Senate Plan Could Send $100 Million in Loans or Grants to Flint

WASHINGTON (Detroit Free Press/TNS) —

Bipartisan legislation that could potentially provide hundreds of millions of dollars to help replace aging water lines in Flint, Mich., was filed in the Senate on Wednesday.

Under the proposal, the federal Drinking Water State Revolving Fund would be authorized to make up to $100 million in subsidized loans or grants between now and October 2017 “to any state that receives an emergency declaration … to a public health threat from lead or other contaminants in a public drinking water system.”

Written in such a way, the measure avoids a congressional prohibition on earmarking funds for any specific project, while clearly aiming the money at Flint.
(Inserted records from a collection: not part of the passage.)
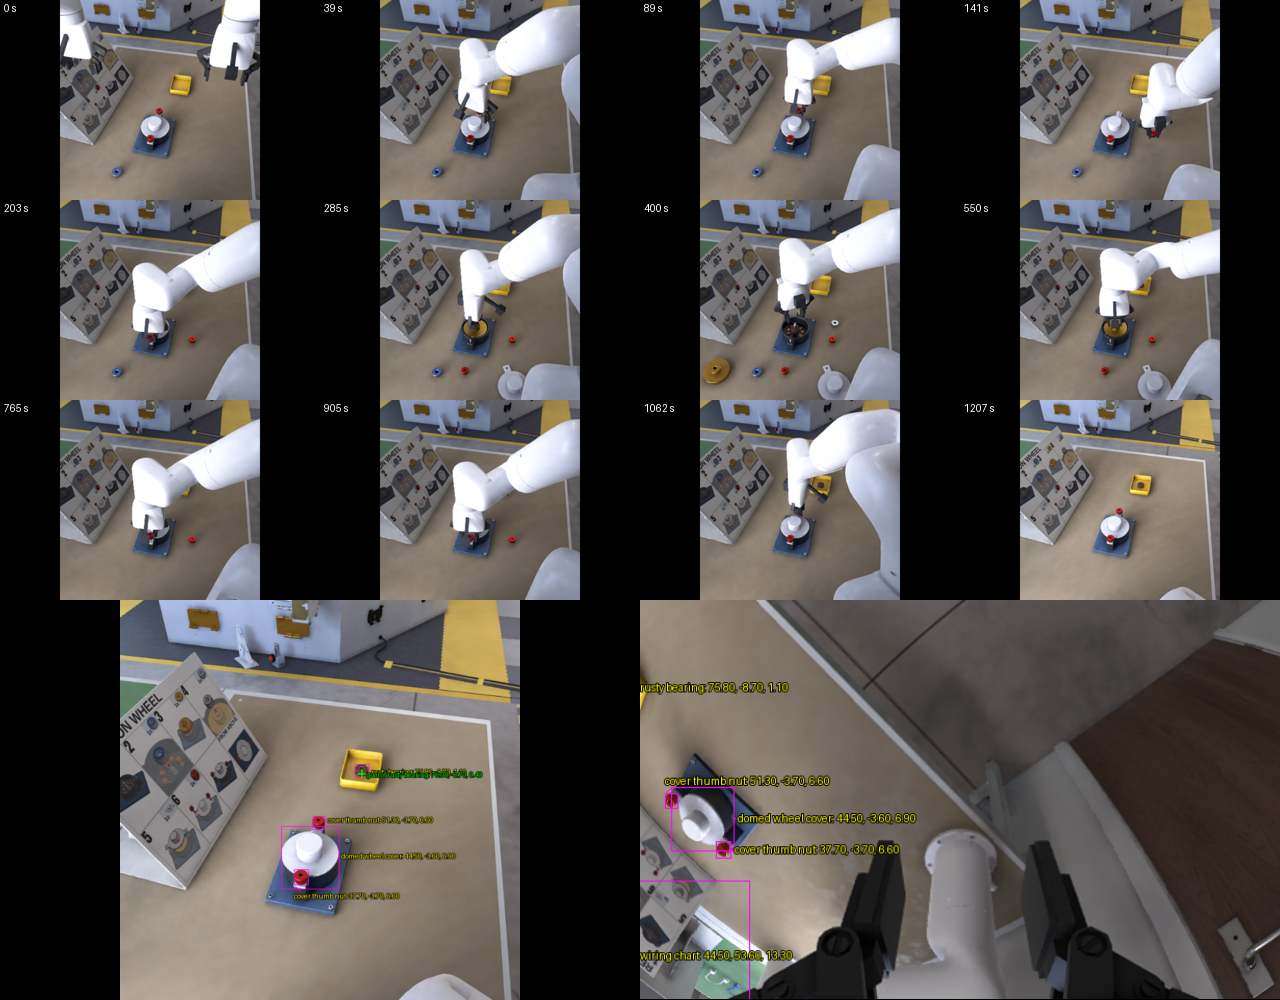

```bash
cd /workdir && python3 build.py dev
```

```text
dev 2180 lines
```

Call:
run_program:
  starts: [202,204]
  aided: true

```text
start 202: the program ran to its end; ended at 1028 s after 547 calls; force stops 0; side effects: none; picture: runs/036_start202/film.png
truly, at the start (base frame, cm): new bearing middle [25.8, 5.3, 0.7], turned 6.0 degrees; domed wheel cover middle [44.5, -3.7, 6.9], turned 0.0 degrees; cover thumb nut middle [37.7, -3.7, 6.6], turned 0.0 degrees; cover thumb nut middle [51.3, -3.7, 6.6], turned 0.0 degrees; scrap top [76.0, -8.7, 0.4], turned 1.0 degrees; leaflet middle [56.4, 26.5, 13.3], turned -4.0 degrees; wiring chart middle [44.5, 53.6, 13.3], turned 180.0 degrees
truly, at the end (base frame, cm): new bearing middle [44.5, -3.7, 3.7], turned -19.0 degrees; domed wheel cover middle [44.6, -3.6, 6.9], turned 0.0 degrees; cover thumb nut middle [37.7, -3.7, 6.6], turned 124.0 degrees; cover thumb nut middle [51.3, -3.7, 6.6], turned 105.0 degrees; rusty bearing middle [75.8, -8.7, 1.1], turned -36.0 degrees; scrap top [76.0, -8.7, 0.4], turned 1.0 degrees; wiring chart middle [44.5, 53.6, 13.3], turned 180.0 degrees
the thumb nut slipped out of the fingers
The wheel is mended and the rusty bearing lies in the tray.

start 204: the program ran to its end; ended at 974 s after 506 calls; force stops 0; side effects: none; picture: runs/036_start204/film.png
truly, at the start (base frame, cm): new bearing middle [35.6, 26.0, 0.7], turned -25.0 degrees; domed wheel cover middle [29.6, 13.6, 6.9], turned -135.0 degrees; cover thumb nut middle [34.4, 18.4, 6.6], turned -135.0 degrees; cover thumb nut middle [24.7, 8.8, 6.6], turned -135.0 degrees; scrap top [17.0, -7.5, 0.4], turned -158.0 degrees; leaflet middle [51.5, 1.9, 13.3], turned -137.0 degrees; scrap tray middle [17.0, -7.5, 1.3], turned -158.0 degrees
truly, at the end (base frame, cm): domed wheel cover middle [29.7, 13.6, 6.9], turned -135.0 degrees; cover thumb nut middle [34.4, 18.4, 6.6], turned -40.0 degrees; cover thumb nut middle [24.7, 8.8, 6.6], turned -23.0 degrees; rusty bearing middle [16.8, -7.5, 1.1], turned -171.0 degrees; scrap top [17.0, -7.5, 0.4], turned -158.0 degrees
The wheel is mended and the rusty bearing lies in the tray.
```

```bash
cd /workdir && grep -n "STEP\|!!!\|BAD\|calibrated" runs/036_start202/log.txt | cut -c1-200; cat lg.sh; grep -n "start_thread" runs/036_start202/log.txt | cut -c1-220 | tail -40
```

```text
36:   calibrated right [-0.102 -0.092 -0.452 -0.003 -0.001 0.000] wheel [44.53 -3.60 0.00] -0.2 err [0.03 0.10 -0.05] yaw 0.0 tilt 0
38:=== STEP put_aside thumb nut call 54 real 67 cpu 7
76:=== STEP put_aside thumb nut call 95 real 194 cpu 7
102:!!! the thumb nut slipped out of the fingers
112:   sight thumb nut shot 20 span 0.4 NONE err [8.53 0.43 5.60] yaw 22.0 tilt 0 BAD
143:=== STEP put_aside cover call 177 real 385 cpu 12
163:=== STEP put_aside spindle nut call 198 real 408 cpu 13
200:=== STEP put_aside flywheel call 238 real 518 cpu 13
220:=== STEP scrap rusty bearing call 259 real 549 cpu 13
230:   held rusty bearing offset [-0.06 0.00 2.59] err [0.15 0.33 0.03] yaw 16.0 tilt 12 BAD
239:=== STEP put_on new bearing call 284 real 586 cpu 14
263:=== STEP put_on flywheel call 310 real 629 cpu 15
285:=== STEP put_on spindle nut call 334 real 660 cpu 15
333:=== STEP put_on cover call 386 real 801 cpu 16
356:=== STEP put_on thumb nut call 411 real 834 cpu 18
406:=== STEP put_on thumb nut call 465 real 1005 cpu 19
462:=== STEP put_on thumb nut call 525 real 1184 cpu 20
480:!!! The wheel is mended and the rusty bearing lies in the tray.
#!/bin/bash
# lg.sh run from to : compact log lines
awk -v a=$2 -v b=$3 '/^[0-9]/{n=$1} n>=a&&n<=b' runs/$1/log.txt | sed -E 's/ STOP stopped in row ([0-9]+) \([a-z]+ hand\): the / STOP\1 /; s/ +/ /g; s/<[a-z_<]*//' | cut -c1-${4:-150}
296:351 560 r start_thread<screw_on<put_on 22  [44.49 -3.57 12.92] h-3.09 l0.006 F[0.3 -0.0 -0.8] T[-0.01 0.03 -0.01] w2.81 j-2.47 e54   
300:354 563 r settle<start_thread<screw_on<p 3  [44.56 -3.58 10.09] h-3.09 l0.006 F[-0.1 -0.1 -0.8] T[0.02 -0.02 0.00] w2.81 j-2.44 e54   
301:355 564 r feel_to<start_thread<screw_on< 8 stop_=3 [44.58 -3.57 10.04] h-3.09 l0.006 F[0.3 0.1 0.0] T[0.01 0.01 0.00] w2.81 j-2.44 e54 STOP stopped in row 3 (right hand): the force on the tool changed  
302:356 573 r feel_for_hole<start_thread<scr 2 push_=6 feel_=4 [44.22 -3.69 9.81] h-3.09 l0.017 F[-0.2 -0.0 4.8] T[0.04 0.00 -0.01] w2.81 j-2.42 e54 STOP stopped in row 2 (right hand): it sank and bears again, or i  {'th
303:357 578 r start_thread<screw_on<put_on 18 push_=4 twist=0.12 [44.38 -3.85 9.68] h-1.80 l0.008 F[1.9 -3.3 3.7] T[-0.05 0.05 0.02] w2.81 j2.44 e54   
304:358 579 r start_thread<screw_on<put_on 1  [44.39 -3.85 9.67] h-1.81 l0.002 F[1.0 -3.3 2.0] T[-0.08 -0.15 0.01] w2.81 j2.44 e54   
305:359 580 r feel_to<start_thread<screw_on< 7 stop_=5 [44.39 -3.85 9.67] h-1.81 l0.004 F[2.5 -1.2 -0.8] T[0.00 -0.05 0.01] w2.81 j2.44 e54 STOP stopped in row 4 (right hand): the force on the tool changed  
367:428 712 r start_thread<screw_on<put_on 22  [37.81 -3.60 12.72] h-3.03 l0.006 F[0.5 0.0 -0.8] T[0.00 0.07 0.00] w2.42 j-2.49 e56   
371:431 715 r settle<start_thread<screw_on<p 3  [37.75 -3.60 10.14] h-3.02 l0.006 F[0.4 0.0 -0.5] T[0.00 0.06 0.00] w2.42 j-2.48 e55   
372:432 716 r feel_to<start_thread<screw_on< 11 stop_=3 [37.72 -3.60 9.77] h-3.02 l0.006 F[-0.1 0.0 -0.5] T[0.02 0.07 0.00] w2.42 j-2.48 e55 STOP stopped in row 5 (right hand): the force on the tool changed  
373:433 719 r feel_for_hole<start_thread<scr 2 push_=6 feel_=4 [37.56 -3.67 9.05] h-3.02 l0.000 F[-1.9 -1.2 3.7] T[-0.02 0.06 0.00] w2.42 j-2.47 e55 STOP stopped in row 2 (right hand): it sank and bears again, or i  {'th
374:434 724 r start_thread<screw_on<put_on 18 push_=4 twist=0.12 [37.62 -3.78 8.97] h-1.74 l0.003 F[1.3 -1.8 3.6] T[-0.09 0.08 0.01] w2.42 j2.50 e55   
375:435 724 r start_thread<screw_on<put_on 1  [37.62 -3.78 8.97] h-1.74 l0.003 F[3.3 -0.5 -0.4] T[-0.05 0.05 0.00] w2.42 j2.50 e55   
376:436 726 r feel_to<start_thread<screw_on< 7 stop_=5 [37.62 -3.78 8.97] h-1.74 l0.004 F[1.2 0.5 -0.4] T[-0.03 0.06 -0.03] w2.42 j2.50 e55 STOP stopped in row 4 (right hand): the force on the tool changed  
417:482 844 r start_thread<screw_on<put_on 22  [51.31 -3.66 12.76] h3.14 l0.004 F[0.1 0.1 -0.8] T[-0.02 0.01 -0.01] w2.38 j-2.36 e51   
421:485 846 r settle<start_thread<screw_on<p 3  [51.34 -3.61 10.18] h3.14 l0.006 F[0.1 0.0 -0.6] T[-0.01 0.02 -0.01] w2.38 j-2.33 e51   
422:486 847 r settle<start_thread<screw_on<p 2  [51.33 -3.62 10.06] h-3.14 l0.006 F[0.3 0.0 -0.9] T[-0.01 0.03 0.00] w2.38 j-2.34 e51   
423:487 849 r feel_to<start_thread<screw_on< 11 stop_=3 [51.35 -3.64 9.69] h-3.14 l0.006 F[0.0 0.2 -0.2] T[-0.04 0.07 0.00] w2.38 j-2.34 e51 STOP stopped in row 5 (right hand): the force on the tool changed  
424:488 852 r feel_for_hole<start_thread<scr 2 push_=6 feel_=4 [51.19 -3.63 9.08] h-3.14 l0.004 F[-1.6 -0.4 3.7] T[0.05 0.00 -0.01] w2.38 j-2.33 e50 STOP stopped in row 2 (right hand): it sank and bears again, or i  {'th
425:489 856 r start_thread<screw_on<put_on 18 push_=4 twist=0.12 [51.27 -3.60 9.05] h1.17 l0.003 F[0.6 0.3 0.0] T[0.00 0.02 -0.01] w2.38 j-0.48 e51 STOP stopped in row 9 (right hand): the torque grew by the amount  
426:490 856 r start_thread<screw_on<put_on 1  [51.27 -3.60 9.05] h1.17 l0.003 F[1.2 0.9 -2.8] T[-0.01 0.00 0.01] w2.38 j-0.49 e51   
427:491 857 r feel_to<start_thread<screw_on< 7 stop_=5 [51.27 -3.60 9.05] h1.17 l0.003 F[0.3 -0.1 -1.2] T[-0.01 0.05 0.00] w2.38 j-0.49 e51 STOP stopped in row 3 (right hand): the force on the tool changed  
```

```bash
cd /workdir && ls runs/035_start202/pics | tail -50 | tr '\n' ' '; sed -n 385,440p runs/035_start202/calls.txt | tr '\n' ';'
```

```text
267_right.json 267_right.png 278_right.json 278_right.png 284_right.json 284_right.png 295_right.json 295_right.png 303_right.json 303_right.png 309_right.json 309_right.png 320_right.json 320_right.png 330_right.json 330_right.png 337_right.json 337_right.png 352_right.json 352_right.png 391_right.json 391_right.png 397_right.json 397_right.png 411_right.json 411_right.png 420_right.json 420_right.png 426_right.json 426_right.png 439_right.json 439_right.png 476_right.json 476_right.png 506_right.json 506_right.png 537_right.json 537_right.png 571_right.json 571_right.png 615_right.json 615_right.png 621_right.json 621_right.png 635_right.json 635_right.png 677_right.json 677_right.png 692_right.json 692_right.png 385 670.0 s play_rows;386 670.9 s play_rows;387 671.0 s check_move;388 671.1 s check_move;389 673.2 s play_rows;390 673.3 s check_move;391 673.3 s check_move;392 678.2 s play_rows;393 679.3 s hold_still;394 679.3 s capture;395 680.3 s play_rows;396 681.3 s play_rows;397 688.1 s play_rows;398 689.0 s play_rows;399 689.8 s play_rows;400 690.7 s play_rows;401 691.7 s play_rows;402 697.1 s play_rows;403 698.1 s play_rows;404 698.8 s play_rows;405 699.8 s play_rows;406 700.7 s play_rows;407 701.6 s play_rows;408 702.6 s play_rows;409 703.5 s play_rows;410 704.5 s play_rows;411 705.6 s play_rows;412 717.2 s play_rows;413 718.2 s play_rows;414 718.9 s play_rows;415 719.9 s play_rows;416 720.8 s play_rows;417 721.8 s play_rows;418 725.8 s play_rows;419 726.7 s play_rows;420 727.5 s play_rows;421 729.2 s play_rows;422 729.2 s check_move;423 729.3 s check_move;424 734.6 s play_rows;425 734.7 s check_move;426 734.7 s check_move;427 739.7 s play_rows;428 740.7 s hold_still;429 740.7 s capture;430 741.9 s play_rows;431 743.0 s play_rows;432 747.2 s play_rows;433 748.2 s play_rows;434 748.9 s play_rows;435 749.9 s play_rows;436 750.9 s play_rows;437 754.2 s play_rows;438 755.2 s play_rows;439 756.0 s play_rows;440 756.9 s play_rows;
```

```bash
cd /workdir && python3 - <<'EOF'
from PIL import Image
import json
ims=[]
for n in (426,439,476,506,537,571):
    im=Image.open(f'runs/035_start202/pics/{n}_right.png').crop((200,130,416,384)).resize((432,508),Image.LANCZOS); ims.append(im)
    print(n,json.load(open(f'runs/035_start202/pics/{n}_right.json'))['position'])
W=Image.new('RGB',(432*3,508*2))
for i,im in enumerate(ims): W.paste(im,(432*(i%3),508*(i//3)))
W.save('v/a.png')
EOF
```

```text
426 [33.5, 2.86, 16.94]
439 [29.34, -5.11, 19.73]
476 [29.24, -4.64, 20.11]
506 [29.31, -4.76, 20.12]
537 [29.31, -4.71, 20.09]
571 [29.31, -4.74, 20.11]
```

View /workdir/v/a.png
President Barack Obama in January signed an emergency declaration for the state of Michigan due to the high lead levels in water found in Flint and Genesee County.

The proposal — worth $220 million in total — also provides $70 million in subsidies that could be used to back more than $700 million in low-interest financing for water infrastructure projects through a newly created fund, some of which could be used in Flint but which is intended to spark repairs and replacement of aging water systems across the U.S.

It also authorizes $50 million for public health, though that funding is not specific to Flint, including $17.5 million to monitor the health effects of lead contamination in municipal water; and allows the state of Michigan to use the $25.9 million it has received under the Drinking Water State Revolving Fund earlier this year to cover $22 million Flint already owes for earlier government loans to repair and replace parts of its water system.

But the proposal, pushed by Michigan Sens.& Debbie Stabenow and Gary Peters, both Democrats, as well as Senate Environment and Public Works Committee Chairman Jim Inhofe (R-Okla), Sen. Rob Portman (R-Ohio), and others, is still not assured of passage in the divided chamber, though it could get voted on — either as a stand-alone bill or an addition to already-passed House legislation — as early as Thursday or possibly next week.

“This has been a long effort, we’ve been working in a bipartisan way,” Peters said. “We’re hoping to get a vote soon.”

Flint’s water woes can be traced back to a decision to switch to using more corrosive water from the Flint River as its water source in April 2014 and a decision by the state Department of Environmental Quality not to require corrosion controls, which apparently allowed lead to leach from old pipes. Flint Mayor Karen Weaver is lobbying for a quick replacement of Flint’s unknown number of lead lines and damaged infrastructure, a job that has been estimated to cost anywhere from $700 million to more than $1 billion.